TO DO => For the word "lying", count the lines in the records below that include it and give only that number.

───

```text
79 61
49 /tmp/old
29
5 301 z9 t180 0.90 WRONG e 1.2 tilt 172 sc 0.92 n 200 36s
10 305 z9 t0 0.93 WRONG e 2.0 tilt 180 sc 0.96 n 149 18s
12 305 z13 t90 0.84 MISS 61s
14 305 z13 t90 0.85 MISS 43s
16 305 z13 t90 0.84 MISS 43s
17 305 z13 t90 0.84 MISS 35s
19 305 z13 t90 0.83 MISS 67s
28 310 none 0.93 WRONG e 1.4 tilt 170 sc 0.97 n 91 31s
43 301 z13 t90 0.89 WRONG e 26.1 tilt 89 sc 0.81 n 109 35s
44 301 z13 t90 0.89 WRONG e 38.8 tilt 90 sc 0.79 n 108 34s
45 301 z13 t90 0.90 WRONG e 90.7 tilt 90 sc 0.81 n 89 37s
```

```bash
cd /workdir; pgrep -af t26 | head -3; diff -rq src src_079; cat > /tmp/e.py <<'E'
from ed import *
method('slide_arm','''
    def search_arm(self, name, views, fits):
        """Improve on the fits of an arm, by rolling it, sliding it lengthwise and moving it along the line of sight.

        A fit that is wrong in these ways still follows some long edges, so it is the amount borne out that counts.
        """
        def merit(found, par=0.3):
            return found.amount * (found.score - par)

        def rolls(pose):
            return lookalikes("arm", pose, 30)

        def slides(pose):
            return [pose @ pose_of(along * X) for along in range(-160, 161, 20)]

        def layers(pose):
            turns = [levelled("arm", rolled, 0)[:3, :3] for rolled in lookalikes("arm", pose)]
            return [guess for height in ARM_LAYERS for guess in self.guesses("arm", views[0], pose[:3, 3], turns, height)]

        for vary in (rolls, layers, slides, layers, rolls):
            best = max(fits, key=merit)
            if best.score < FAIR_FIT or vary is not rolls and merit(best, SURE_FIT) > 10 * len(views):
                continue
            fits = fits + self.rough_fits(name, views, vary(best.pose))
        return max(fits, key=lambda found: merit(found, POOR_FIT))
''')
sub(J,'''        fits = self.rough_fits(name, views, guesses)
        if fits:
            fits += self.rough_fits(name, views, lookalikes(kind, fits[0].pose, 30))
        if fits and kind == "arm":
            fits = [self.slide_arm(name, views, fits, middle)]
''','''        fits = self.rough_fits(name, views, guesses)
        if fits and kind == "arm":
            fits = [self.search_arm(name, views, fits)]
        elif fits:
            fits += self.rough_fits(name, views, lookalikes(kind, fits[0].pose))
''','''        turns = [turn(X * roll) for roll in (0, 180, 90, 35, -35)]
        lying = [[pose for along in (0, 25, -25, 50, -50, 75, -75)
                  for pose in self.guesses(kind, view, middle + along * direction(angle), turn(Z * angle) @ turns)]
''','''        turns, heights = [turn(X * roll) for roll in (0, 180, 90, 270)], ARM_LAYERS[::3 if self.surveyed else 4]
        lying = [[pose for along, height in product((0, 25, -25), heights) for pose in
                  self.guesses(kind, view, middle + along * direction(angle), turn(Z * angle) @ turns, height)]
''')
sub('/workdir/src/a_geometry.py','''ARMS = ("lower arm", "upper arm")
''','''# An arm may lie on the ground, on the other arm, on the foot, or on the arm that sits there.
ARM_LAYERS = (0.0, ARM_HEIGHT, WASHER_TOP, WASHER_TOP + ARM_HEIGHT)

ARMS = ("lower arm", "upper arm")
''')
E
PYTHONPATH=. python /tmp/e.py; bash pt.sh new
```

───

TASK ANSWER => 2